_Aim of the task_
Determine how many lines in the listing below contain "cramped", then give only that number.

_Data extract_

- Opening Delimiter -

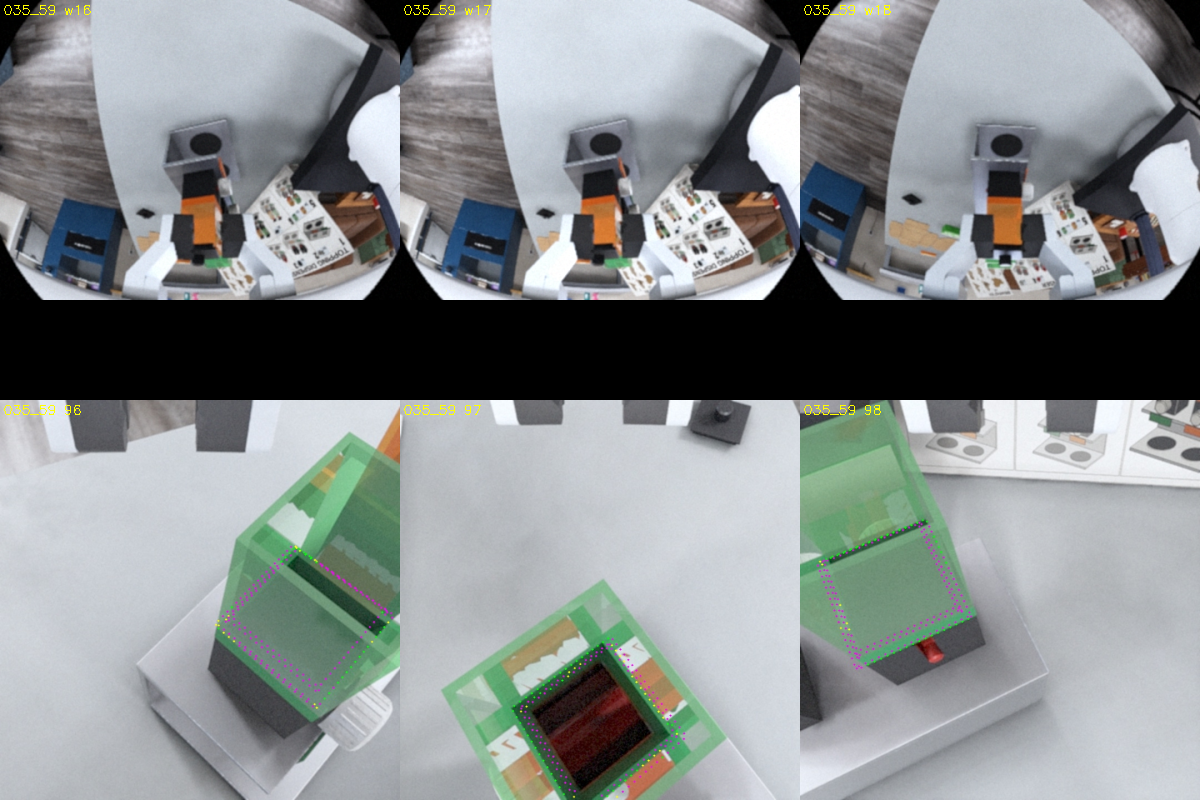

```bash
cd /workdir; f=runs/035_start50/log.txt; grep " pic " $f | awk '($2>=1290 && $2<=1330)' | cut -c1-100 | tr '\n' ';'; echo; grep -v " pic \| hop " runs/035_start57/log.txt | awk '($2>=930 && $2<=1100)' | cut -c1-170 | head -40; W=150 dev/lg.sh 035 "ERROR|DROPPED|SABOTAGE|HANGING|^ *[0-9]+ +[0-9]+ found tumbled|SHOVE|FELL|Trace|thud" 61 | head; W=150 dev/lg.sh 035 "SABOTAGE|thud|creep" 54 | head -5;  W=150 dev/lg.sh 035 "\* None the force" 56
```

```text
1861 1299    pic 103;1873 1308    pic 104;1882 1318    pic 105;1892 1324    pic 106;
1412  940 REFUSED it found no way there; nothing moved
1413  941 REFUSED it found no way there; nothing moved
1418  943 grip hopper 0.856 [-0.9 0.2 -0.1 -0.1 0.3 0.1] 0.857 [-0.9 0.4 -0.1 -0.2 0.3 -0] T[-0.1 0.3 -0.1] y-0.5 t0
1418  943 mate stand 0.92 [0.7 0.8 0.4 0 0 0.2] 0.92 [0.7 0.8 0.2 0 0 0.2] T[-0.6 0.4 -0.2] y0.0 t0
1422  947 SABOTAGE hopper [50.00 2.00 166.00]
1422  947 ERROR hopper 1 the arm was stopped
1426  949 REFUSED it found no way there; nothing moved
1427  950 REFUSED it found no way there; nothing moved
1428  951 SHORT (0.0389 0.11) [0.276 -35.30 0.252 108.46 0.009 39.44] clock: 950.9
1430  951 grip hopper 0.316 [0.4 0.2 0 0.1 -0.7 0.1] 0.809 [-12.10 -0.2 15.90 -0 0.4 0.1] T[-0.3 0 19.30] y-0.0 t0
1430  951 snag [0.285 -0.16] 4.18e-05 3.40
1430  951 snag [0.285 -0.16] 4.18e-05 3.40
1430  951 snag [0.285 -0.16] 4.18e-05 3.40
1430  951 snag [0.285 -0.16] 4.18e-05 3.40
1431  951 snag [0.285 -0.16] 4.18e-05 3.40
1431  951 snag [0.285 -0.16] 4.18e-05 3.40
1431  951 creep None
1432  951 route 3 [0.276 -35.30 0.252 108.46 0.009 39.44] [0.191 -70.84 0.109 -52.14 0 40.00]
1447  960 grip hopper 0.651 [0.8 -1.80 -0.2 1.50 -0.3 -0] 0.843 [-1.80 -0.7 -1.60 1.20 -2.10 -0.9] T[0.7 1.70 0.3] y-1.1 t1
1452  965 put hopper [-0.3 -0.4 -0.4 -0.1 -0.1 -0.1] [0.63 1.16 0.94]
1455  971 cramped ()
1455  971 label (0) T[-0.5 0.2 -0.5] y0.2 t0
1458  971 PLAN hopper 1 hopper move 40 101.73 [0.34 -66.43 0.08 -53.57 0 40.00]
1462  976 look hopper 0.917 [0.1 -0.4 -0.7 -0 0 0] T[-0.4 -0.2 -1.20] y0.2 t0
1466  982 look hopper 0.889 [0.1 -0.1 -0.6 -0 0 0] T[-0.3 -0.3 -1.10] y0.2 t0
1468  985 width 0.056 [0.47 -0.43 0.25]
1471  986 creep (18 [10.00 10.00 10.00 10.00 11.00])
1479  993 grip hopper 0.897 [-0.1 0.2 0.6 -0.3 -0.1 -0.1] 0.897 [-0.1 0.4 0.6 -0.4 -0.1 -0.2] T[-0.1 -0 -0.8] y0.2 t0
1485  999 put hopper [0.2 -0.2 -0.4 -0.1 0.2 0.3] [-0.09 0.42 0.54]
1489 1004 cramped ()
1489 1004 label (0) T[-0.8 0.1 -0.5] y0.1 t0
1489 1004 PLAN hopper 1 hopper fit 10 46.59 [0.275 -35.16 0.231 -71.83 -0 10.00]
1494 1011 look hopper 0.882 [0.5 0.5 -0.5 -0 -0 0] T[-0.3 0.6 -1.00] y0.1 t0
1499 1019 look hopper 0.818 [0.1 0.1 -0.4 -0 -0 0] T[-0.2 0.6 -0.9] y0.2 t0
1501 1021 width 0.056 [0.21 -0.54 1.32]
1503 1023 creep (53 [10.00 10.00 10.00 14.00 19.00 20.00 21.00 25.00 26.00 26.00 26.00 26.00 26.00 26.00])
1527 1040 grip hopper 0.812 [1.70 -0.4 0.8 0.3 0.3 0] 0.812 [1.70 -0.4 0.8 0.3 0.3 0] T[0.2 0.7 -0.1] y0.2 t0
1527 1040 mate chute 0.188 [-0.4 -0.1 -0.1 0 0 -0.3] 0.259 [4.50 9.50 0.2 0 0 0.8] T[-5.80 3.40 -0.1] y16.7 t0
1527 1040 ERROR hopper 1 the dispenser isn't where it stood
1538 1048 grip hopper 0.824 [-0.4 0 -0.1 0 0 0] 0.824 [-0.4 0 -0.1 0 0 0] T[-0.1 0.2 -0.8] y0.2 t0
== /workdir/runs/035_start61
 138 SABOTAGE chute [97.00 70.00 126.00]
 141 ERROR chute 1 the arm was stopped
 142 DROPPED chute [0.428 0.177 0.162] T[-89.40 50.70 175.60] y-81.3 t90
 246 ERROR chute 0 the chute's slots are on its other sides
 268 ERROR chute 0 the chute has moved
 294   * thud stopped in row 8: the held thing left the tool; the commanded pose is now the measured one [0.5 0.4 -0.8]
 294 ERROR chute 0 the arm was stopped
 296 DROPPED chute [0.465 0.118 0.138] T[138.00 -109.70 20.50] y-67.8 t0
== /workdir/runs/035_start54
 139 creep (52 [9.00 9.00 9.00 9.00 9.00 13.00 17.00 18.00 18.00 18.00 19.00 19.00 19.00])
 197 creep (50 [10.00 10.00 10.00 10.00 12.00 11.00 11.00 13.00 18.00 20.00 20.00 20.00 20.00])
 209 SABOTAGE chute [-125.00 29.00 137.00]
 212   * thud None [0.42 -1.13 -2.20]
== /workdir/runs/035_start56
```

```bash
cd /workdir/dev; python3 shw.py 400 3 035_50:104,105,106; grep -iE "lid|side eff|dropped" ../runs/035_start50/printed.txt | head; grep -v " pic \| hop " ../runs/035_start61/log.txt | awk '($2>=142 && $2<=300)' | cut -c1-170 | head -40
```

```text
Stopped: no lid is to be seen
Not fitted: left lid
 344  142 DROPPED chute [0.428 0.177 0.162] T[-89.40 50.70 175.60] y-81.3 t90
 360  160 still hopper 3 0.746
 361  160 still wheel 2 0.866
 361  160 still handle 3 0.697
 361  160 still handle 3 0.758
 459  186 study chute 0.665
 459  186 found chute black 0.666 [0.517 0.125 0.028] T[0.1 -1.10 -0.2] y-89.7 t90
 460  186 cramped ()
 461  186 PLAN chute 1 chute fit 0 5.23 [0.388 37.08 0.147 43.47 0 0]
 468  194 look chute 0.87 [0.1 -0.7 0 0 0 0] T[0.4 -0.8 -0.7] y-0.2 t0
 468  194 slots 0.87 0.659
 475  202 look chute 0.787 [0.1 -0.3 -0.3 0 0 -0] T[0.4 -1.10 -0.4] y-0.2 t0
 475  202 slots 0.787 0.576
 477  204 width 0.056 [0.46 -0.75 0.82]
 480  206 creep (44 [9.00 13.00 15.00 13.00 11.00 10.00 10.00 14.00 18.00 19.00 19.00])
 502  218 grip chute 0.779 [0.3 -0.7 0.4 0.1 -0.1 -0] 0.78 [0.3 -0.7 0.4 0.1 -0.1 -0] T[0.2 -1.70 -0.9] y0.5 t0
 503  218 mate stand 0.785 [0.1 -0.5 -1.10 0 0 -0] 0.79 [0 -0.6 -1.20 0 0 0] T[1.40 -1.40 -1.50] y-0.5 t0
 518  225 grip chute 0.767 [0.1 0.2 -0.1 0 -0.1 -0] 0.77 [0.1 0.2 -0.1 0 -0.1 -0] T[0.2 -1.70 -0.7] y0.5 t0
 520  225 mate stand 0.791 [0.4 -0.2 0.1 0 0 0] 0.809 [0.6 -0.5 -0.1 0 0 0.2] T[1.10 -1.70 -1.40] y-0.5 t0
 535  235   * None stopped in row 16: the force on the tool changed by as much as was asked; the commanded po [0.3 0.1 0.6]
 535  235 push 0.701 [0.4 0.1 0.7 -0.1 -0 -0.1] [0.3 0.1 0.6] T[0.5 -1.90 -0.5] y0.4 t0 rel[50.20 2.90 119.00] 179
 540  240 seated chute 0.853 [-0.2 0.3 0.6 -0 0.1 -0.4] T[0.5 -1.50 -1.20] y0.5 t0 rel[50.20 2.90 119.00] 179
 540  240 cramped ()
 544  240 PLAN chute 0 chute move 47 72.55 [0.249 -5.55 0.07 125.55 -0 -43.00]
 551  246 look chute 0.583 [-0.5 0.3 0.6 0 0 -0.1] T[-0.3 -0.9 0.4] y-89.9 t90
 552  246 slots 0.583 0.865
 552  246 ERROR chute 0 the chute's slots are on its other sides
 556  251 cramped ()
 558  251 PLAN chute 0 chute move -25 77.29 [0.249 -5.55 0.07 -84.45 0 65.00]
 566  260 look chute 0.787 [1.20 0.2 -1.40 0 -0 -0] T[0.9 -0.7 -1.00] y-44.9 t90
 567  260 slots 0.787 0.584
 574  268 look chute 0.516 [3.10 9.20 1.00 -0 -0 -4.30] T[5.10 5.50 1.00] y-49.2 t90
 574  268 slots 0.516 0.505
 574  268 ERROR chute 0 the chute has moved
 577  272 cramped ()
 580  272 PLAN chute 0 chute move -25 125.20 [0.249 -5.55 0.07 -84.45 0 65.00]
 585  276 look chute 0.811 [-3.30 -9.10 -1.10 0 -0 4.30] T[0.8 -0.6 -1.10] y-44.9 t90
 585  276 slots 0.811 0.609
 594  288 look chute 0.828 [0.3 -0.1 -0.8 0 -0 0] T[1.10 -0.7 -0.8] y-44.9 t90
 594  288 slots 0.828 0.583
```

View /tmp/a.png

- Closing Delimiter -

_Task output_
6